Cristián se volvió hacia Sol. Su boca, sus dientes hacían daño, sus labios estaban llenos de sed, larga y muy antigua.
—Todo empieza para ti y para mí, tal vez no puedes comprenderlo… ¡Mírame! Tus ojos son demasiado transparentes.
Sol no podía evitar su lejanía, aquella gran distancia que la separaba de todas las cosas, pero no podía abandonarle ni separarse de él. Aunque su alegría fuese algo que no comprendía del todo. Todo empieza para ti y para mí, acababa de decirle.
Con el silencio de la lluvia, cesó el fuego, que habían descuidado.
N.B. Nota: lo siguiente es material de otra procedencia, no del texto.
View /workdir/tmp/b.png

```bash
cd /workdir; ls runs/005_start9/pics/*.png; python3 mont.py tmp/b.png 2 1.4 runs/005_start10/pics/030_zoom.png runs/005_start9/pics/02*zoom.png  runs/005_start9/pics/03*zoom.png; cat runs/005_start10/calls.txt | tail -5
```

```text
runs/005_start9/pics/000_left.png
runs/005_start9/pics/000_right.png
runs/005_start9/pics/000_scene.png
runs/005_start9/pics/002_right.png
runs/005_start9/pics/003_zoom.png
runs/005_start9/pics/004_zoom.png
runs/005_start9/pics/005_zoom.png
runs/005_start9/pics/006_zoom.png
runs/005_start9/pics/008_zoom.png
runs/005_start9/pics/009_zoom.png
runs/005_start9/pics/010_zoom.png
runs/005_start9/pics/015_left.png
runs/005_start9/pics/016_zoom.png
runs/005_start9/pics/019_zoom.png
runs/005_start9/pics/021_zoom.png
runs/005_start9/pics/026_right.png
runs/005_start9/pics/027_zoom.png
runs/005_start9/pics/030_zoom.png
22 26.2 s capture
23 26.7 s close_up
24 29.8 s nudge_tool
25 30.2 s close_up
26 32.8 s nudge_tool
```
Estaban completamente solos, muy cerca el uno del otro, tanto que sólo se veían las niñas de los ojos, grandes y llenas de color. Sol apretó su cabeza contra el pecho de Cristián, escuchaba la rítmica resonancia de su corazón, le acariciaba despacio, como si llevase oculto en la palma de la mano un poder hondo, mágico, y recién descubierto. La voz de Cristián sonaba dentro de su mismo oído.
—Ya sé lo que piensas, lo que sientes ahora… Pero tú has vivido en un mundo distinto. Recuerda cómo te decía, hace unas horas nada más, que tú y yo no podíamos ser amigos. Tú no has sabido, hasta la guerra, lo que quiere decir la palabra dinero. Ni aun ahora sabes lo que es, realmente. Incluso, puedes no llegar a saberlo. Pero yo lo he sabido siempre y no podré nunca olvidarlo. Hace un momento queríamos olvidarnos de todo, inventarnos una vida en blanco… Y yo sabía que sin dinero, aunque tú no lo creas, no se puede vivir. Acaba incluso con el amor. Por dinero abandonó mi madre a mi padre, por culpa de él mató Pablo, por culpa del dinero he vivido una vida prestada…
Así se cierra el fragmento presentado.